How many tests should I write?

When a team comes under pressure to get software delivered, quite often any effort spent writing tests is seen as detracting from the delivery push. It’s easy to understand why this is, because tests are just more code. So we could write less code, and get the product out quicker, right?
Luckily, even teams that dislike testing, are aware of the improved cost of quality that it brings. This makes them think about the optimum number of tests to write without holding things up. What is the bare minimum?
To keep things lean, we should just be thinking about testing the stuff we must have, and the stuff that we can’t stand to have. The rest of the stuff is detail that will either split off into another lower priority story, or just things that will never get done, and nobody will care.

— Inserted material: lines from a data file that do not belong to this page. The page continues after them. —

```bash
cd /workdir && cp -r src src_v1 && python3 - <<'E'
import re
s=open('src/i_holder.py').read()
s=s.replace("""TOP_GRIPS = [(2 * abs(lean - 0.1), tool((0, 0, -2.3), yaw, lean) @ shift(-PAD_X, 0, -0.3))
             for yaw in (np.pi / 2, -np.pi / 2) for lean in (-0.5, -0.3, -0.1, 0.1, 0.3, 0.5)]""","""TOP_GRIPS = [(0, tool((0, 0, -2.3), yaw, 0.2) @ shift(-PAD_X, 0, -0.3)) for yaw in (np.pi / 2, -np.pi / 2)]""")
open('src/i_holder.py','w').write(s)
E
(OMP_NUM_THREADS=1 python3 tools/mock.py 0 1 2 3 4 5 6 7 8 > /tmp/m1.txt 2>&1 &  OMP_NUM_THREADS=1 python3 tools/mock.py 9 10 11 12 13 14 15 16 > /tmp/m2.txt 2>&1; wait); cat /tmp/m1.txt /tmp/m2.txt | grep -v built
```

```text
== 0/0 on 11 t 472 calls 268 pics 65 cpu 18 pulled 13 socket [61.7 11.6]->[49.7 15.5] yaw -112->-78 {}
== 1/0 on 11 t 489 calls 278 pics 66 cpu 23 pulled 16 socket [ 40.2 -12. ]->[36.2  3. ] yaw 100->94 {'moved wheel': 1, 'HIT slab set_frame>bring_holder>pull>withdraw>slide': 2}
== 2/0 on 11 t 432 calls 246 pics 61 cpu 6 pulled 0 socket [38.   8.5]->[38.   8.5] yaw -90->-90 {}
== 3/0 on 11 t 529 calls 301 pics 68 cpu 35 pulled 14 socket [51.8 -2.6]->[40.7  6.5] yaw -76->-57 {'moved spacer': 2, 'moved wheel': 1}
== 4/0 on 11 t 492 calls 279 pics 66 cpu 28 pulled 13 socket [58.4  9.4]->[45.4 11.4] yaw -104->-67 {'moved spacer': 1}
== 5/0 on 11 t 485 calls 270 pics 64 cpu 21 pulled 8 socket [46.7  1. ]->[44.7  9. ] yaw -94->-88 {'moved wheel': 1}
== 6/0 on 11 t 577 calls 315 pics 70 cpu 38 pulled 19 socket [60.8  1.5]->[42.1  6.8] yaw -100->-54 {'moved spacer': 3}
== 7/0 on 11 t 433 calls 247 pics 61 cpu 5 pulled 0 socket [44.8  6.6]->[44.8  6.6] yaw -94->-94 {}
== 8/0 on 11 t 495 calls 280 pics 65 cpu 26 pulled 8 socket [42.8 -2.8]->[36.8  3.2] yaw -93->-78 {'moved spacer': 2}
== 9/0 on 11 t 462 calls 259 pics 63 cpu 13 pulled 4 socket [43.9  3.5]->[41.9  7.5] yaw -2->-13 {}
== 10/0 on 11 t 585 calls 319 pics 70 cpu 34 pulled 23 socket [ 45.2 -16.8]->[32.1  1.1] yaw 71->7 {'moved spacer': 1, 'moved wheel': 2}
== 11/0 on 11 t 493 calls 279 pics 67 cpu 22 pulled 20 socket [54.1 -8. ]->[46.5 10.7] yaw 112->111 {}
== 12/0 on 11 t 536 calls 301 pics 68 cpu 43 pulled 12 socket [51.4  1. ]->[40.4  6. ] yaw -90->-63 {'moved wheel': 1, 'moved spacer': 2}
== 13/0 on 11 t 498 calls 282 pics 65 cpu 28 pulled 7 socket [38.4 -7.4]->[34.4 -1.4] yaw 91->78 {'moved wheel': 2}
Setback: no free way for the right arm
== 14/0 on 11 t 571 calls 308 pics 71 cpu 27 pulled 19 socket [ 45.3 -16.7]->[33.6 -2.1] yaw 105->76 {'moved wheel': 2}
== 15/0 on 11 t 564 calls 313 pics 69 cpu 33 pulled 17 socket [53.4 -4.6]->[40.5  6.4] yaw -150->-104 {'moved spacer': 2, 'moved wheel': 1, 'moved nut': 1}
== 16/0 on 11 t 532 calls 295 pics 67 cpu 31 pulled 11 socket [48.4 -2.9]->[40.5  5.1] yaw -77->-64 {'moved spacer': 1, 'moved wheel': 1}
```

When prompted for an example of this recently, I invoked some Monty Python, and called for the Holy Hand Grenade of Antioch. It is probably the first agile user story, and a great example of specifying a product by describing how you should and shouldn’t use it.
To explain, for non Python fans, a medieval king encounters a terrible beast (that looks a lot like a small white rabbit). He summons a monk from his entourage to bring forth the Holy Hand Grenade, and a cleric reads from an ancient holy book, the instructions for the use of said weapon. The important part being¦
First shalt thou take out the Holy Pin. Then shalt thou count to three, no more, no less. Three shall be the number thou shalt count, and the number of the counting shall be three. Four shalt thou not count, neither count thou two, excepting that thou then proceed to three. Five is right out.
This is a great description for someone wanting to put acceptance criteria on, or write behavioural tests for such a device. Here’s my punt at a story for the Holy Hand Grenade.
As a knight who is in a spot of bother
I want to use the holy hand grenade
So that I can complete my quest
What I must have The number of the counting shall be three
Given I have pulled the holy pin
When I count to three and lobbeth the grenade
Then my enemy is blown to tiny bits
What I can’t stand to have Four shalt thou not count
Given I have pulled the holy pin
When I count to four
Then I am blown to tiny bits
neither count thou two, excepting that thou then proceed to three
Given I have pulled the holy pin
When I count to two and stop there
Then I am blown to tiny bits
Five is right out
Given I have pulled the holy pin
When I count to five
Then I must cut down the biggest tree in the forrest with a herring
That is enough tests, for anything else would be too silly.